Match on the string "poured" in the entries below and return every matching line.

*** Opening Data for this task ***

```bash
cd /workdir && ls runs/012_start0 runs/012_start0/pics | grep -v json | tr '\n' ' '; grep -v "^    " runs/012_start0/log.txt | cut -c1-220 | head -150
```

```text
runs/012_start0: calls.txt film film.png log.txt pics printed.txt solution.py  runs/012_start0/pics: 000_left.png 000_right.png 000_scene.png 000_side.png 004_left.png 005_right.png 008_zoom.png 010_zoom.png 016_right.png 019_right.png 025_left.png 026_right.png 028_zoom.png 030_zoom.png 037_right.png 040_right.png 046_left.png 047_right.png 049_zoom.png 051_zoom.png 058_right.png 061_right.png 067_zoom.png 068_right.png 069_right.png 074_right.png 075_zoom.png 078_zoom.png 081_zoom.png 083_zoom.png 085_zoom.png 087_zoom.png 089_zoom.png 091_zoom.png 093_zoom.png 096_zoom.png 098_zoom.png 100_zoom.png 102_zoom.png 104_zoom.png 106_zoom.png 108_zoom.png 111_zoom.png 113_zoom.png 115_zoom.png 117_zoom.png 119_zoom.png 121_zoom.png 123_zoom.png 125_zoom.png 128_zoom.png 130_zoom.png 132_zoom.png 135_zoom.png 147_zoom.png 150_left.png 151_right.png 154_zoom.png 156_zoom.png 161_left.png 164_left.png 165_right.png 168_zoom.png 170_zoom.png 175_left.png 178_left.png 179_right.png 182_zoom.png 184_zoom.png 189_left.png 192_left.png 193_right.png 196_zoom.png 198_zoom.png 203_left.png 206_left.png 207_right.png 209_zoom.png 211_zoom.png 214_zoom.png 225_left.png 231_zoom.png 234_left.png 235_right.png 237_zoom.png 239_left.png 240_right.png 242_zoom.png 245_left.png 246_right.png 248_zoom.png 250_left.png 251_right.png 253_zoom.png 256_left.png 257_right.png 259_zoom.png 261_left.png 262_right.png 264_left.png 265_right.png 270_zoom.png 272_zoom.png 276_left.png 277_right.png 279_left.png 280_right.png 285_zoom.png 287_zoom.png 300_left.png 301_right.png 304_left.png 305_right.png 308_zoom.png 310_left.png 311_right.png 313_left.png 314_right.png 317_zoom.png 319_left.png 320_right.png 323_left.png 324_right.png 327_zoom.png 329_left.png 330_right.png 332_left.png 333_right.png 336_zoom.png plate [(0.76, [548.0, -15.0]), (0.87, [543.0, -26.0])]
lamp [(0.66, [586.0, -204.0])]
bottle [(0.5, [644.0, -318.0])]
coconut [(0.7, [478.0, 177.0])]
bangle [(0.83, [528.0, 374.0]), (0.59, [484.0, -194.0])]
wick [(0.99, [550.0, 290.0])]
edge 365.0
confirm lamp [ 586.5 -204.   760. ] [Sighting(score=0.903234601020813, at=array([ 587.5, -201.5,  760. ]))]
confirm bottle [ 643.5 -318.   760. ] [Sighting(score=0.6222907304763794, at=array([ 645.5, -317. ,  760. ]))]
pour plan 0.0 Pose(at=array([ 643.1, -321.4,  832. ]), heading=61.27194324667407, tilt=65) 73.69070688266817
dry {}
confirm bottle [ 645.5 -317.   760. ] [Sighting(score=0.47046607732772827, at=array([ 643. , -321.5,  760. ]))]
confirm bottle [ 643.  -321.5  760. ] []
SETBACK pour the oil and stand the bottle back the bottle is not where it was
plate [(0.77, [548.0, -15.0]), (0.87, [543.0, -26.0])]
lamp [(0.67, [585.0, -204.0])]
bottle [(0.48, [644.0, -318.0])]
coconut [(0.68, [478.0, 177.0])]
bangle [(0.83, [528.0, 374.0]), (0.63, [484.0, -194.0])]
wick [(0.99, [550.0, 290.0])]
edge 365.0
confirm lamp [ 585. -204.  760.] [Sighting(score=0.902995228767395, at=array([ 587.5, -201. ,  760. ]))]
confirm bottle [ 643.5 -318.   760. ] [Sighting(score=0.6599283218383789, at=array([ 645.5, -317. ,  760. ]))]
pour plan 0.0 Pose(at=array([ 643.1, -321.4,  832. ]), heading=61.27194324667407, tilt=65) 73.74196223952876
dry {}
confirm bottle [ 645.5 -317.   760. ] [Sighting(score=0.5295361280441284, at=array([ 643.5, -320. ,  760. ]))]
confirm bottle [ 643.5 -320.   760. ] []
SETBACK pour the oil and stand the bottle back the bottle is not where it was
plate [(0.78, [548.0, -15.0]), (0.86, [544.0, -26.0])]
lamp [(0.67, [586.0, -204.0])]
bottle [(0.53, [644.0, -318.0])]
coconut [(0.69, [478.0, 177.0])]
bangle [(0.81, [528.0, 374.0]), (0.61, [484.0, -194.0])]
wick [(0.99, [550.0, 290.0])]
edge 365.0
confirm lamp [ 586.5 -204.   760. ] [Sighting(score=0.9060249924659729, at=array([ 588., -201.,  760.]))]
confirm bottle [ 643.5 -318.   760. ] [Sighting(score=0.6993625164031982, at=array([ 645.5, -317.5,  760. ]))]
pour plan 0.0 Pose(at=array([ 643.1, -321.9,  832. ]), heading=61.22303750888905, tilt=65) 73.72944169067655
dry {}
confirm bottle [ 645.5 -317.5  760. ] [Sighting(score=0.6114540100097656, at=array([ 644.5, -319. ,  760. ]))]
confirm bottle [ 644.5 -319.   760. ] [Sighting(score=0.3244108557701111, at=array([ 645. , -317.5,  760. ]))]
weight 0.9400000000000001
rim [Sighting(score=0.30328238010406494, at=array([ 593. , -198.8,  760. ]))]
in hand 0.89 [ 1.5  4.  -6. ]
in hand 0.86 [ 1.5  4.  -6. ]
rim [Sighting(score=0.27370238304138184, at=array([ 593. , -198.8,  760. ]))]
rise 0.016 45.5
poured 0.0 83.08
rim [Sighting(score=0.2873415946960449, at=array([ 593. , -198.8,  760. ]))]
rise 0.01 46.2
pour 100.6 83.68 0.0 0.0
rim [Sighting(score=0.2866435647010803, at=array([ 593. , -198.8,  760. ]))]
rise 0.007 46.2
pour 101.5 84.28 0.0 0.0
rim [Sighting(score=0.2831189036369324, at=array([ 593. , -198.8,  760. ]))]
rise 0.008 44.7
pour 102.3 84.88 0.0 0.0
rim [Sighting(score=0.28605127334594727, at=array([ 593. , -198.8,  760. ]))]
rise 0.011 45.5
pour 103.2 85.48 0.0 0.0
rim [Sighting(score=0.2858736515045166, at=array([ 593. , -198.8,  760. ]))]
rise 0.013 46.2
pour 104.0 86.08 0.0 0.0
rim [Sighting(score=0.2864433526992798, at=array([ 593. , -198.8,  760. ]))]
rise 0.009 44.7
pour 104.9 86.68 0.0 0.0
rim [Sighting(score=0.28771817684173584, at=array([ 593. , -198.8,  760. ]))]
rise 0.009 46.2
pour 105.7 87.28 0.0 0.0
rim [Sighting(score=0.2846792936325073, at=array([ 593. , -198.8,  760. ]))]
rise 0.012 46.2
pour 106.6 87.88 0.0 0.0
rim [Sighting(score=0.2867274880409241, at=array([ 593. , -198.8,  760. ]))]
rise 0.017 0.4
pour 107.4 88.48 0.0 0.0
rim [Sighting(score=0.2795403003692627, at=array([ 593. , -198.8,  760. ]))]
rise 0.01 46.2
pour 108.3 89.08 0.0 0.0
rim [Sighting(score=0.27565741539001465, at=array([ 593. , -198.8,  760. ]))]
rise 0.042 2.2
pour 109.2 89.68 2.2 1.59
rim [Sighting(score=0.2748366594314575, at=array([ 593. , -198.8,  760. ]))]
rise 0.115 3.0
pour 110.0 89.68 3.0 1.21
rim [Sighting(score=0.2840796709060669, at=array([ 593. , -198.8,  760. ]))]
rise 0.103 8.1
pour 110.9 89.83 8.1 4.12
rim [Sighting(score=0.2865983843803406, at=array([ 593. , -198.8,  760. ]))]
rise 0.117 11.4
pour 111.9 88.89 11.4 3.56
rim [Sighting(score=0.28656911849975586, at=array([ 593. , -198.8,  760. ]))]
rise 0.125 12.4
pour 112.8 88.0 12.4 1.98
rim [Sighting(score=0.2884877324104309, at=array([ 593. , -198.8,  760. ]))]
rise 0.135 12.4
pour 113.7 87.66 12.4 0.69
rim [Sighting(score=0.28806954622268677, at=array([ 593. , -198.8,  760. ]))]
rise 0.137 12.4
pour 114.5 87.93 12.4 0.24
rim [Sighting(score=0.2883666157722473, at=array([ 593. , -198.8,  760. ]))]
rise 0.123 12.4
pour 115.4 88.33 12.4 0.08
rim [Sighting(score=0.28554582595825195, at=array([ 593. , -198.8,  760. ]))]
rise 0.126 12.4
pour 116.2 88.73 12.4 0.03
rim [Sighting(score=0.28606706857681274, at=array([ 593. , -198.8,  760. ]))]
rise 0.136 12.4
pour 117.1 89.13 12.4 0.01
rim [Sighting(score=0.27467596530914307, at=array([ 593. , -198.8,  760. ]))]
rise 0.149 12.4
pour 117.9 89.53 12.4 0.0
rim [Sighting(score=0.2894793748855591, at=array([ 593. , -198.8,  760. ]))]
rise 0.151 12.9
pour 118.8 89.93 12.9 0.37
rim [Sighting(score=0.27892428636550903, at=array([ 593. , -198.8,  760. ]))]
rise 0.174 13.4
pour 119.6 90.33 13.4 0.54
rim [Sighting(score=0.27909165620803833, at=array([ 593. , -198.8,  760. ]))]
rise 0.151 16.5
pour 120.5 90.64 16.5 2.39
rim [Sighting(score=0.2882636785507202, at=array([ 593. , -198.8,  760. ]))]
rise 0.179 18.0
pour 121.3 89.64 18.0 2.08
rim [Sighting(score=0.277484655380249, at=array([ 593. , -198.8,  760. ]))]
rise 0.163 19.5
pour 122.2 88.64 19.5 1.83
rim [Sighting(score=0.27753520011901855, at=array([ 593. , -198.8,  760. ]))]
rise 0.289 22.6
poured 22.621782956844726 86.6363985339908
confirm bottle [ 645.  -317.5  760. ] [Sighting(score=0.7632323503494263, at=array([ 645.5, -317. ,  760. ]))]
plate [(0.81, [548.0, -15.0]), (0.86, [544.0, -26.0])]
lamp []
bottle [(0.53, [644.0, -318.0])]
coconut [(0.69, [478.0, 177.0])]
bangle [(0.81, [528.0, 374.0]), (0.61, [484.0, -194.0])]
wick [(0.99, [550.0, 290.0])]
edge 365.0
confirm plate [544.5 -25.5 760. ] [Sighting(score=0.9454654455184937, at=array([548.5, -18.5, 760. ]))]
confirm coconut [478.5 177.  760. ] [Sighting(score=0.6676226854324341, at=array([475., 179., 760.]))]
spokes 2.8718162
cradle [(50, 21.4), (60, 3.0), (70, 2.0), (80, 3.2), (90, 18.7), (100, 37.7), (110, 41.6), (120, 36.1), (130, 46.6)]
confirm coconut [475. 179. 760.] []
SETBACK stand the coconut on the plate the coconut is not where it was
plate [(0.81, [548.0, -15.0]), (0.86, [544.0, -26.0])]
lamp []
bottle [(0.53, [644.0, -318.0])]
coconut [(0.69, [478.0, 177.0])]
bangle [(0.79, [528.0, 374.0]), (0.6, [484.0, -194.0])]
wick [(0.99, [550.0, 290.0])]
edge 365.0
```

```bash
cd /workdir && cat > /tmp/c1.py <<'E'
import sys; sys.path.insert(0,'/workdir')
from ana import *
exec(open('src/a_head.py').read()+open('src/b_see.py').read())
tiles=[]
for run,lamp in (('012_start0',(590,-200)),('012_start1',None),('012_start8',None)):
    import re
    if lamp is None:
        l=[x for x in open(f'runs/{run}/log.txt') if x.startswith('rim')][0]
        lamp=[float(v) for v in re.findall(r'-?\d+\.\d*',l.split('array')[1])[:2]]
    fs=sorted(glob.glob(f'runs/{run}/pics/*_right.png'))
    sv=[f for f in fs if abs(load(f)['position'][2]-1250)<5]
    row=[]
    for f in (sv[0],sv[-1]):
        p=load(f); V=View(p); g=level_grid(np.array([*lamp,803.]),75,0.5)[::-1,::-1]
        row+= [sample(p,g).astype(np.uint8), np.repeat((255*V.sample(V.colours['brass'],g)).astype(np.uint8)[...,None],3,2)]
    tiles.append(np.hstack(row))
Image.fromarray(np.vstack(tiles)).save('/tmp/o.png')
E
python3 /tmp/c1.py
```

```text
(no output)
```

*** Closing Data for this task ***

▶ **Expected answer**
poured 0.0 83.08
poured 22.621782956844726 86.6363985339908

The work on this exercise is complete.